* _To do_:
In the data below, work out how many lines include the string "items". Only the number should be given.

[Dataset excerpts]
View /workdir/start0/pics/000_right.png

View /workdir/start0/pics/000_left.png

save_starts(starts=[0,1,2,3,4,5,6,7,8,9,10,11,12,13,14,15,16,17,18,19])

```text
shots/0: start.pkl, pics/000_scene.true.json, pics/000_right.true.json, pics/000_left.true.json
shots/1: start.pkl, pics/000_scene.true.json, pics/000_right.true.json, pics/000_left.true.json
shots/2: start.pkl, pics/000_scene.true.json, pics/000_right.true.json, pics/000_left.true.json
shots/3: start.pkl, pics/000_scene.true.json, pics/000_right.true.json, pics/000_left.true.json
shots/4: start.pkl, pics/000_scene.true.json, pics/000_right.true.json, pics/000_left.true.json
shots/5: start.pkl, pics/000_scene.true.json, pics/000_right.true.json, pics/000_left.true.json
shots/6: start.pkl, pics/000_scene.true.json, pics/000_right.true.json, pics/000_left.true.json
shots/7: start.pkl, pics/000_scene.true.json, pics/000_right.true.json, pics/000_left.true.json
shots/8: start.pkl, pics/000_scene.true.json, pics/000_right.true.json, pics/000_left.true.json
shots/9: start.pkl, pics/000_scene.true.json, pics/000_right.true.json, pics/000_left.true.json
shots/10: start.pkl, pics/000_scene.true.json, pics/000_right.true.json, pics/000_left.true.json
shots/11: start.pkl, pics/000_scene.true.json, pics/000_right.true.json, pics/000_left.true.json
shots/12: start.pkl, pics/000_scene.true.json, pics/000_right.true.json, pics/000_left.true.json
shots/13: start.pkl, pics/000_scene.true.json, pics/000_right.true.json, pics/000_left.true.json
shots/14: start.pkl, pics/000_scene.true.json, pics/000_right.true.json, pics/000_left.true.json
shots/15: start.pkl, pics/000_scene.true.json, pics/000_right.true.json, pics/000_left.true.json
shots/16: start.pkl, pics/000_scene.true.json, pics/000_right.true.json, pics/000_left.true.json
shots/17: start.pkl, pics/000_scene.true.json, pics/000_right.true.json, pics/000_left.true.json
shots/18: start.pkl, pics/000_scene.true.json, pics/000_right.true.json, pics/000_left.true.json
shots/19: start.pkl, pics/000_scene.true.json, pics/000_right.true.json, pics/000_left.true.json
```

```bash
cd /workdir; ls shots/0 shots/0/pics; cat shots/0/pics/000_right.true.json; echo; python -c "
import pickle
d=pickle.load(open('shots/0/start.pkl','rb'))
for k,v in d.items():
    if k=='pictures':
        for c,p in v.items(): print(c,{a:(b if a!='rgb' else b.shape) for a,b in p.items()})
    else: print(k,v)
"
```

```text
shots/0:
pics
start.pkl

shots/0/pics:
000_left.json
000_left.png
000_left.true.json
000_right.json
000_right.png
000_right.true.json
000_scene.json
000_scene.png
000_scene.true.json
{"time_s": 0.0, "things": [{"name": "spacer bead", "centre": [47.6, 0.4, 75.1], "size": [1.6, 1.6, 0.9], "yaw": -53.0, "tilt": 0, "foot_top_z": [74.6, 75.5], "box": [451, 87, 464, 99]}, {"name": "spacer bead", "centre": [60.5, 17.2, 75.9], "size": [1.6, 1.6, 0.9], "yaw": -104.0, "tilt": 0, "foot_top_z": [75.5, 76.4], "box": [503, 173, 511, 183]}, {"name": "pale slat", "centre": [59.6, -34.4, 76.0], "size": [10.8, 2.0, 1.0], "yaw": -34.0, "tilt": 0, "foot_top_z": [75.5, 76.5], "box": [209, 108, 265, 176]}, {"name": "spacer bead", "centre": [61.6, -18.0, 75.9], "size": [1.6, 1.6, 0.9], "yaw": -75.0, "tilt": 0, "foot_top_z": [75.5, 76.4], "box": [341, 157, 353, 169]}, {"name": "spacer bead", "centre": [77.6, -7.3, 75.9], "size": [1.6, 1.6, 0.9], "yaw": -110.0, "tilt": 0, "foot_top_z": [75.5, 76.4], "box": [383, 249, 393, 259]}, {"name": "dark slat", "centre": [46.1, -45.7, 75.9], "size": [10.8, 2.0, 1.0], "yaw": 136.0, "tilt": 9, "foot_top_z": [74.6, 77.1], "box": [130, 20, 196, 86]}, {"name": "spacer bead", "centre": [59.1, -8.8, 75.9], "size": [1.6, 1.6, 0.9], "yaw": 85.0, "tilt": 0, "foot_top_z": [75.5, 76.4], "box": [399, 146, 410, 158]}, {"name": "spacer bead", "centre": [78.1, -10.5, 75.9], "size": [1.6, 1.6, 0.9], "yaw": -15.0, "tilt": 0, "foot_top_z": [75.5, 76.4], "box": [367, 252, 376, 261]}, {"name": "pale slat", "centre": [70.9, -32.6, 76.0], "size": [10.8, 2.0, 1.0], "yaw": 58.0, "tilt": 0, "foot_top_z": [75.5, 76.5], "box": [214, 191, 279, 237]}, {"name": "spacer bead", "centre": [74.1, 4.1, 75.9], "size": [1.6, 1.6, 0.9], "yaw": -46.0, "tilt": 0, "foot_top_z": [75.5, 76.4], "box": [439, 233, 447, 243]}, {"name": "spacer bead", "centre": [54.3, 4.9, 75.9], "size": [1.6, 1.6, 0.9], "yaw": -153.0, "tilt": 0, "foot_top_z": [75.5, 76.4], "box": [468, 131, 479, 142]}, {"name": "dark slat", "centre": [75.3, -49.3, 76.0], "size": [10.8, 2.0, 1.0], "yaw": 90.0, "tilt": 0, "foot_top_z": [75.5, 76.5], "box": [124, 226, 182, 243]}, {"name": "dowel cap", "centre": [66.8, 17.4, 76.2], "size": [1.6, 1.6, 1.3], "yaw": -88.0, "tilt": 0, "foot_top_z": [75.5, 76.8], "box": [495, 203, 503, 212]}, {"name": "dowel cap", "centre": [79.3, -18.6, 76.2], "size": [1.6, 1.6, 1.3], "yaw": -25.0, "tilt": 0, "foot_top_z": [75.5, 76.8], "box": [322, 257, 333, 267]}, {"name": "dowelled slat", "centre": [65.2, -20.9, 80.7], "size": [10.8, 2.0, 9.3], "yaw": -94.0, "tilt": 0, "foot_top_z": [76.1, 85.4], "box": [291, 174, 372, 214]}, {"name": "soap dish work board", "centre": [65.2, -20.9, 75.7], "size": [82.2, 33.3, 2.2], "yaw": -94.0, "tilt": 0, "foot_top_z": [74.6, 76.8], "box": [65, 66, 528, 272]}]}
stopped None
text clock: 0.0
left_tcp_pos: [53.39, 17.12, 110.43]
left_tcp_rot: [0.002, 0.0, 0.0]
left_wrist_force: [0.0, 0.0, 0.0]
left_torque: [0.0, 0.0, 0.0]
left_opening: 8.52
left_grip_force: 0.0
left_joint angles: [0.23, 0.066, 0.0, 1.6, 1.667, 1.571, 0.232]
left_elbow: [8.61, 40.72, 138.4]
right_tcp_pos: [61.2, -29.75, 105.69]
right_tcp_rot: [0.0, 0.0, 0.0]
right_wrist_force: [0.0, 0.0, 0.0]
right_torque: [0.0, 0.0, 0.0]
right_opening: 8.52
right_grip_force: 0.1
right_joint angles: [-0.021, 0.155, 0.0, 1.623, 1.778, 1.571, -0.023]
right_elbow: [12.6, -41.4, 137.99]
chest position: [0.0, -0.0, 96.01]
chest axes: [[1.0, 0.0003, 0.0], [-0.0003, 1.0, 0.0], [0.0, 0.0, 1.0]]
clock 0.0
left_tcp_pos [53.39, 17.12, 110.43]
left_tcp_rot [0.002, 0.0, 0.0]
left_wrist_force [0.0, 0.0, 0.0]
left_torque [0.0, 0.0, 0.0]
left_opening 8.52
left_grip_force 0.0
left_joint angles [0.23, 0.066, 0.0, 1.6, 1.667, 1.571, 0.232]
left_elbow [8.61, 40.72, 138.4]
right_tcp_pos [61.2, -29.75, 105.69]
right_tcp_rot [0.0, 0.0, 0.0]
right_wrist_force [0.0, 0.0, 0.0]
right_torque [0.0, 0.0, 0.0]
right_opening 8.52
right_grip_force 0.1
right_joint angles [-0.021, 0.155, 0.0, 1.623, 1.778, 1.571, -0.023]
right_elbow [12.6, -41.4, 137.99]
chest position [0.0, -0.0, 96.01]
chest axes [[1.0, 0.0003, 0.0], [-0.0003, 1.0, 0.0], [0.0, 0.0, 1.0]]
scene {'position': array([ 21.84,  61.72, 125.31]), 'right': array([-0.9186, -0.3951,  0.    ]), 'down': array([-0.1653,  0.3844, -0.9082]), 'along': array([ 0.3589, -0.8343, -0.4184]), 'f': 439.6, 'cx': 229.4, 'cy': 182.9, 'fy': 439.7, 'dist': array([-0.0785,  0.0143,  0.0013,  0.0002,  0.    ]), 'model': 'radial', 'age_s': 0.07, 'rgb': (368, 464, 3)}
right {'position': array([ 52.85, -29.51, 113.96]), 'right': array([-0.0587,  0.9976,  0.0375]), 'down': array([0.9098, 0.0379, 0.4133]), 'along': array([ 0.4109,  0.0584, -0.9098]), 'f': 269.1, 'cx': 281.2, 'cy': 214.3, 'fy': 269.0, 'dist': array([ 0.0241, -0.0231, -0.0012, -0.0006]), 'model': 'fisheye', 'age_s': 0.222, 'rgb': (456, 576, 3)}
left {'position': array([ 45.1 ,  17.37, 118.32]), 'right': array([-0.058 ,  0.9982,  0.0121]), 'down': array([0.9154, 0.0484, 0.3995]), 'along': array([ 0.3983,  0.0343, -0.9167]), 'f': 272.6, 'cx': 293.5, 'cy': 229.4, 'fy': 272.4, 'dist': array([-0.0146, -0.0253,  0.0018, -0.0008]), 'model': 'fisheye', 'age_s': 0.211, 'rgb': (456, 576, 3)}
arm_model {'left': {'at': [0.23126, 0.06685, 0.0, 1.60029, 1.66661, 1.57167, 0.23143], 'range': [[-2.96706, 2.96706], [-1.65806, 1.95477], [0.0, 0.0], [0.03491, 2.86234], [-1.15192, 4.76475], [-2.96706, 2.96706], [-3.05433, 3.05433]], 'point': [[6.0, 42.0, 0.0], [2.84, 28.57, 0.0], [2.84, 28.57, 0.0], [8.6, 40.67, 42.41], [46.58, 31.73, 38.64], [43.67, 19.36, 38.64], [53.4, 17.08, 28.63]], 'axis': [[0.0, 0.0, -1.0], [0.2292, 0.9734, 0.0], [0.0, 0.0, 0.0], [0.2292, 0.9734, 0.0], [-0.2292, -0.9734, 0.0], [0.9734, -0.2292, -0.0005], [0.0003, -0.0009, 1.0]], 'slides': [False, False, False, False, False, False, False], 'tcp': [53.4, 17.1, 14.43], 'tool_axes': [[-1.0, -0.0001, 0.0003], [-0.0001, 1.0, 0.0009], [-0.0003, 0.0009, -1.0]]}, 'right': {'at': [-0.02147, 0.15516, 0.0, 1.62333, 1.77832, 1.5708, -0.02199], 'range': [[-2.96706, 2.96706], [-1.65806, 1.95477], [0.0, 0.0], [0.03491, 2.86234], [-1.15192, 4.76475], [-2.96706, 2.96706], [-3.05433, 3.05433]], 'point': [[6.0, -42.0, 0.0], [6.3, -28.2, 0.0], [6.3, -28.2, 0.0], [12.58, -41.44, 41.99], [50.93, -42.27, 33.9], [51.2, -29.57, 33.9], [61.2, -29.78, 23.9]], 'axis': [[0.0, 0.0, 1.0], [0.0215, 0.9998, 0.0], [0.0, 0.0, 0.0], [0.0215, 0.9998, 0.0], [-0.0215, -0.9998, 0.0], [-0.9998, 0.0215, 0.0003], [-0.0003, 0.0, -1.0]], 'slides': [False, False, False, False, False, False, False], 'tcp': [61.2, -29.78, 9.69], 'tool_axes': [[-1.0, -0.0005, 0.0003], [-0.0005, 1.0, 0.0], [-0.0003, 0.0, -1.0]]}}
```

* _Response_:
2